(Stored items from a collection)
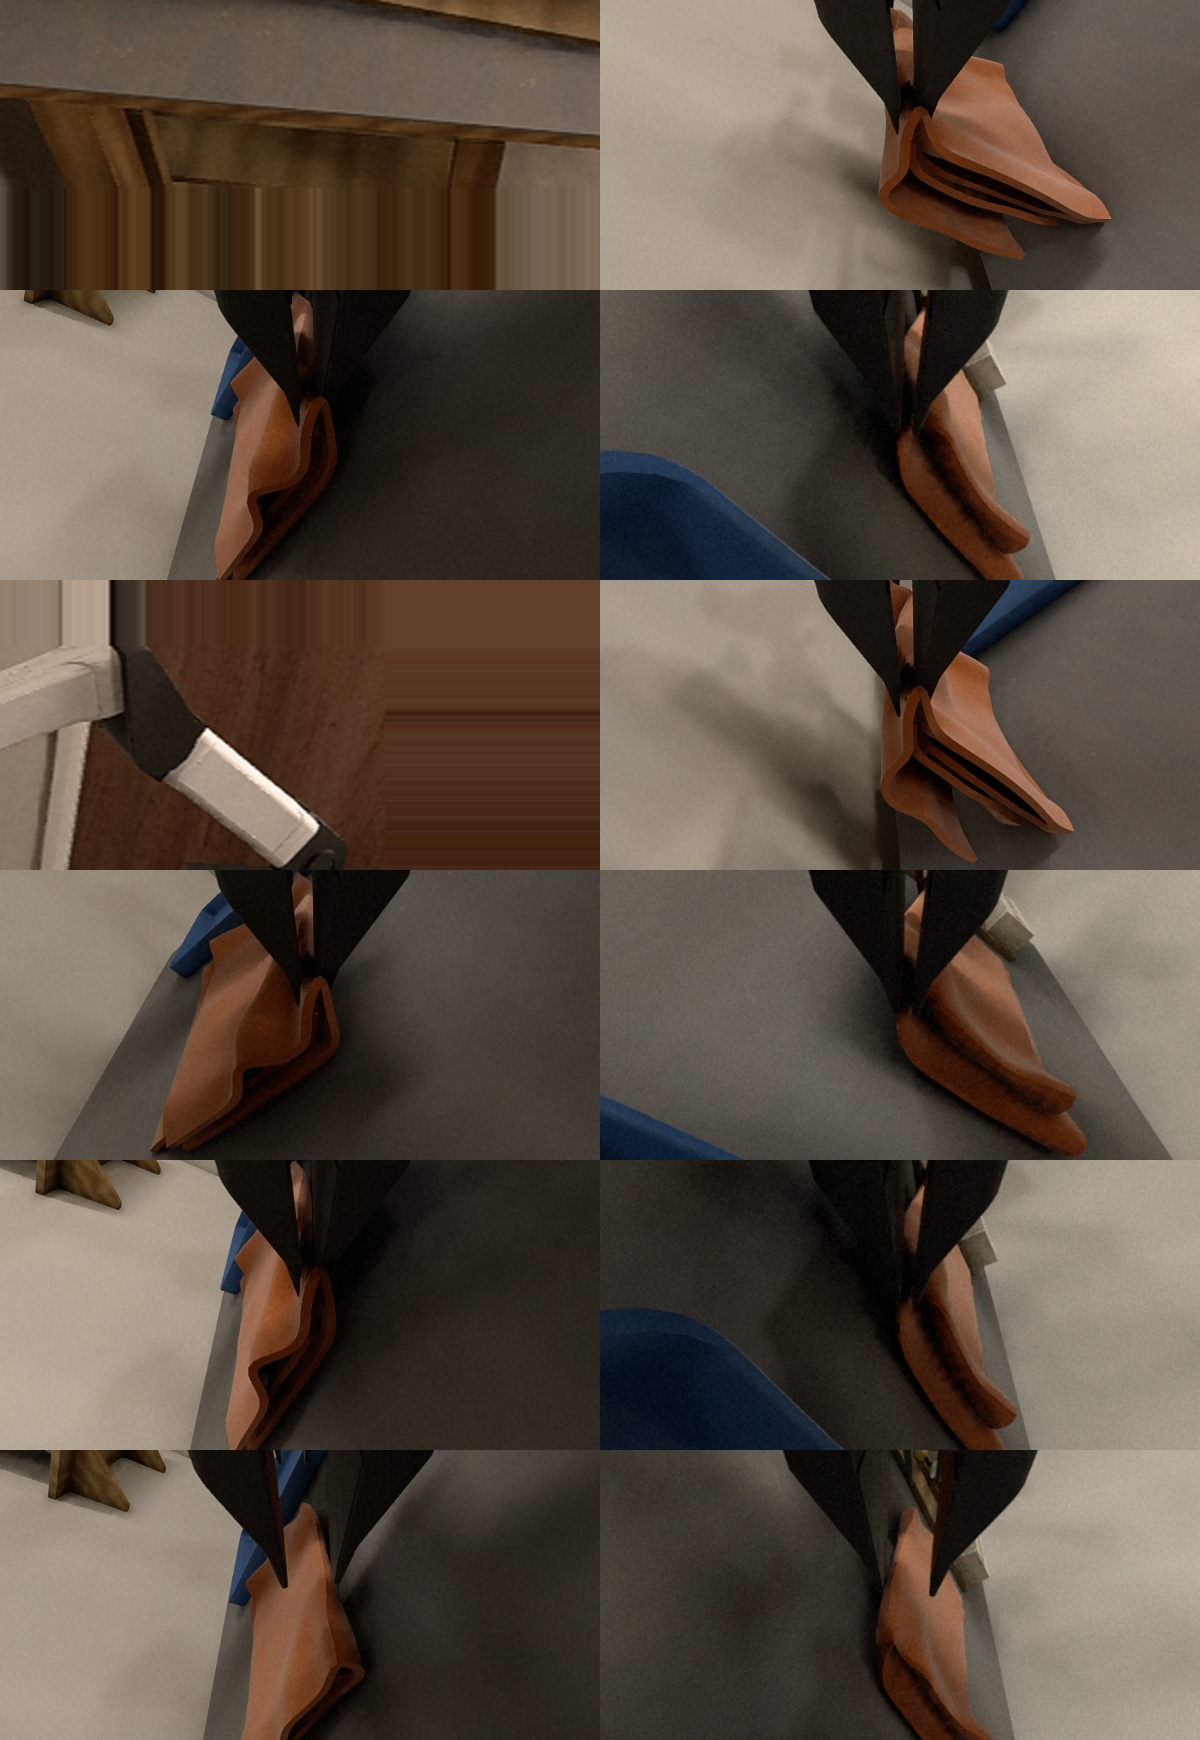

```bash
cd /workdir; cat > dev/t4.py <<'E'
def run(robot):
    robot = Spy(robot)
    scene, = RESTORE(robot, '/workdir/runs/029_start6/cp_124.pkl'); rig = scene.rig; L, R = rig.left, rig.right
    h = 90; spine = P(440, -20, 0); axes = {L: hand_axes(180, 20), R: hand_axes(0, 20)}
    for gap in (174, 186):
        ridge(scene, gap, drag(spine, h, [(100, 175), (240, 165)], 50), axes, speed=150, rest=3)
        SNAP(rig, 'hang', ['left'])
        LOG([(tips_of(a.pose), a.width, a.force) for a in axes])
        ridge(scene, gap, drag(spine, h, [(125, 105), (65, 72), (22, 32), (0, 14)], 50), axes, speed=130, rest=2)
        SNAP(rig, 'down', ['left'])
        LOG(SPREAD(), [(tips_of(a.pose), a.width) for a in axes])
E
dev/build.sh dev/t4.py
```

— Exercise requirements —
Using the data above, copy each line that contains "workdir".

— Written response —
cd /workdir; cat > dev/t4.py <<'E'
    scene, = RESTORE(robot, '/workdir/runs/029_start6/cp_124.pkl'); rig = scene.rig; L, R = rig.left, rig.right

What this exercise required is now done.